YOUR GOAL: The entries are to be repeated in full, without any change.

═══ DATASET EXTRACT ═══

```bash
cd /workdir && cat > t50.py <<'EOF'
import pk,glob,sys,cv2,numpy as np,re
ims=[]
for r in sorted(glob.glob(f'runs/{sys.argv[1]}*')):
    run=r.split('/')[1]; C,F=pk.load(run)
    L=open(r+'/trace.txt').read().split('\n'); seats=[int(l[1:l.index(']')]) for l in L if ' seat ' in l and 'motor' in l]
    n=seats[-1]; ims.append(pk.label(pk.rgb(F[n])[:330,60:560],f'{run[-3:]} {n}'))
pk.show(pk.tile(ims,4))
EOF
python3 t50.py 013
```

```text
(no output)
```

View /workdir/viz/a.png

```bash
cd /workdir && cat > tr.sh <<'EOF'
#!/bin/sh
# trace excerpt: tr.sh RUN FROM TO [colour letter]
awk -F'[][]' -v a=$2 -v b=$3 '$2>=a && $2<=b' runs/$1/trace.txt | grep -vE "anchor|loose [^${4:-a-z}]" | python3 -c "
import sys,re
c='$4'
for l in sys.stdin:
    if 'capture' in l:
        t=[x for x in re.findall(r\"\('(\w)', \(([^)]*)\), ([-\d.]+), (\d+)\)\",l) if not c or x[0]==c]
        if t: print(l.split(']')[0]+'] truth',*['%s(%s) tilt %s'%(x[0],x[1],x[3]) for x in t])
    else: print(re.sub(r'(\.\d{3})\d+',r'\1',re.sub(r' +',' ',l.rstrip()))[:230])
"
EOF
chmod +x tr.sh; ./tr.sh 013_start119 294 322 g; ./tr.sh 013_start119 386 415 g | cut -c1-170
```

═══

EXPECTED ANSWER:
```bash
cd /workdir && cat > t50.py <<'EOF'
import pk,glob,sys,cv2,numpy as np,re
ims=[]
for r in sorted(glob.glob(f'runs/{sys.argv[1]}*')):
    run=r.split('/')[1]; C,F=pk.load(run)
    L=open(r+'/trace.txt').read().split('\n'); seats=[int(l[1:l.index(']')]) for l in L if ' seat ' in l and 'motor' in l]
    n=seats[-1]; ims.append(pk.label(pk.rgb(F[n])[:330,60:560],f'{run[-3:]} {n}'))
pk.show(pk.tile(ims,4))
EOF
python3 t50.py 013
```

```text
(no output)
```

View /workdir/viz/a.png

```bash
cd /workdir && cat > tr.sh <<'EOF'
#!/bin/sh
# trace excerpt: tr.sh RUN FROM TO [colour letter]
awk -F'[][]' -v a=$2 -v b=$3 '$2>=a && $2<=b' runs/$1/trace.txt | grep -vE "anchor|loose [^${4:-a-z}]" | python3 -c "
import sys,re
c='$4'
for l in sys.stdin:
    if 'capture' in l:
        t=[x for x in re.findall(r\"\('(\w)', \(([^)]*)\), ([-\d.]+), (\d+)\)\",l) if not c or x[0]==c]
        if t: print(l.split(']')[0]+'] truth',*['%s(%s) tilt %s'%(x[0],x[1],x[3]) for x in t])
    else: print(re.sub(r'(\.\d{3})\d+',r'\1',re.sub(r' +',' ',l.rstrip()))[:230])
"
EOF
chmod +x tr.sh; ./tr.sh 013_start119 294 322 g; ./tr.sh 013_start119 386 415 g | cut -c1-170
```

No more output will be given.